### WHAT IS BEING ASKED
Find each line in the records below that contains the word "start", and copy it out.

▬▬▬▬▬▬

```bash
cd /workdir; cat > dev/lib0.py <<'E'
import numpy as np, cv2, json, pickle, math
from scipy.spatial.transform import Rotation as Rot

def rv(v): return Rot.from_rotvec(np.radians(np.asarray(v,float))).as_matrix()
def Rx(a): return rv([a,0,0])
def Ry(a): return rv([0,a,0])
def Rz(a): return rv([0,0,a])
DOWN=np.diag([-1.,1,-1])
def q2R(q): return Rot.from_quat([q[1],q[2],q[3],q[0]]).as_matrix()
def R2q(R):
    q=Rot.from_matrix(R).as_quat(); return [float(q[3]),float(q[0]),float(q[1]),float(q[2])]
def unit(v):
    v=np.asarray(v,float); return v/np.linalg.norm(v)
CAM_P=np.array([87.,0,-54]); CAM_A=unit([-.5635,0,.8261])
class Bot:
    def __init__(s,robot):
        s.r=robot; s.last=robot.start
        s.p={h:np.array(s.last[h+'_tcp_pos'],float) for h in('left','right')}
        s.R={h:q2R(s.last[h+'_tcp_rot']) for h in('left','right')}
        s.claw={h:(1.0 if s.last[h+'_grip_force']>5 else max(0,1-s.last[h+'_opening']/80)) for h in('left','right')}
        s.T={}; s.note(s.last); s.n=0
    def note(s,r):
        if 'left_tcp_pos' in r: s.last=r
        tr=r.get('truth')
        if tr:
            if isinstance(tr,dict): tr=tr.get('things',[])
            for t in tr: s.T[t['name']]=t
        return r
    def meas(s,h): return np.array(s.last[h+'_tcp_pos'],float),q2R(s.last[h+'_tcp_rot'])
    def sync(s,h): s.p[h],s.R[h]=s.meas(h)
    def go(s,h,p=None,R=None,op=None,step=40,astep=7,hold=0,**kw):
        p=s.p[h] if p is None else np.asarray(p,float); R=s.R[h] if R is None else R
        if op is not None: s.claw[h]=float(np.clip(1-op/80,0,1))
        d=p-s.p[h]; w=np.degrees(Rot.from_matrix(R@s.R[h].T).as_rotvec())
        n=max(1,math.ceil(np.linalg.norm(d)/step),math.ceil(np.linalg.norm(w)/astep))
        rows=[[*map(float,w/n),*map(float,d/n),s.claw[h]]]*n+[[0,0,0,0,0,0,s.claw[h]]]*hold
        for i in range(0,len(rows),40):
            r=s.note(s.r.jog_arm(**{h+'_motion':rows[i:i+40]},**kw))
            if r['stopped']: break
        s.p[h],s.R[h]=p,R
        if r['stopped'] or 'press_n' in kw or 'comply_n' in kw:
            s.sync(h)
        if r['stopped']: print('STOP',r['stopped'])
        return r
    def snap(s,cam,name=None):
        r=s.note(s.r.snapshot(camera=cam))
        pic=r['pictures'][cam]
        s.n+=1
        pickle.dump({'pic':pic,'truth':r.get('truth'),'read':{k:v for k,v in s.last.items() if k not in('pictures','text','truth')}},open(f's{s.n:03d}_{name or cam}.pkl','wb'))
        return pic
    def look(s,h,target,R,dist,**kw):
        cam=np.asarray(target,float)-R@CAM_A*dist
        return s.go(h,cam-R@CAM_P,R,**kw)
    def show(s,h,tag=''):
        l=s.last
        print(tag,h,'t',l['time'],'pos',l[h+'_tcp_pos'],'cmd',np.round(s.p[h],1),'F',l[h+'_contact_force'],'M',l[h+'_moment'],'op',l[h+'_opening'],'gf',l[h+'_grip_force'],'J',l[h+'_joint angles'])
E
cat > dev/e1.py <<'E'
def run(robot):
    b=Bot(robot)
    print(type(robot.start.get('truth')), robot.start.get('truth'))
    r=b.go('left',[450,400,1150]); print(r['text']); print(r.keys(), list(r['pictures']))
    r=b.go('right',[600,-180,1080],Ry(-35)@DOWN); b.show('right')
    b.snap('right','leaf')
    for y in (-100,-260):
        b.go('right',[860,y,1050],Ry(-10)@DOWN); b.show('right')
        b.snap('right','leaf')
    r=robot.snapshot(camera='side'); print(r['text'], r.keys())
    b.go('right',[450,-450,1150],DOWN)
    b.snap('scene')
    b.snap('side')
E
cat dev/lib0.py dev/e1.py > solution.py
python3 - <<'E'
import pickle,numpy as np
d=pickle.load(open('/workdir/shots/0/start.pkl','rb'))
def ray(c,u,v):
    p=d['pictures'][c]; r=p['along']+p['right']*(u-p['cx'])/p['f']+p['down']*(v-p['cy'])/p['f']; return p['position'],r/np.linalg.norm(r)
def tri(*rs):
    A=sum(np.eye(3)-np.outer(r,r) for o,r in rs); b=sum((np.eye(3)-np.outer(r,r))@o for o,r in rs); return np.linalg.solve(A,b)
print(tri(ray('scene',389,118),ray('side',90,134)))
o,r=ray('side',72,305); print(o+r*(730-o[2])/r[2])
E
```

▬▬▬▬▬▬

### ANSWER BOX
        s.r=robot; s.last=robot.start
    print(type(robot.start.get('truth')), robot.start.get('truth'))
d=pickle.load(open('/workdir/shots/0/start.pkl','rb'))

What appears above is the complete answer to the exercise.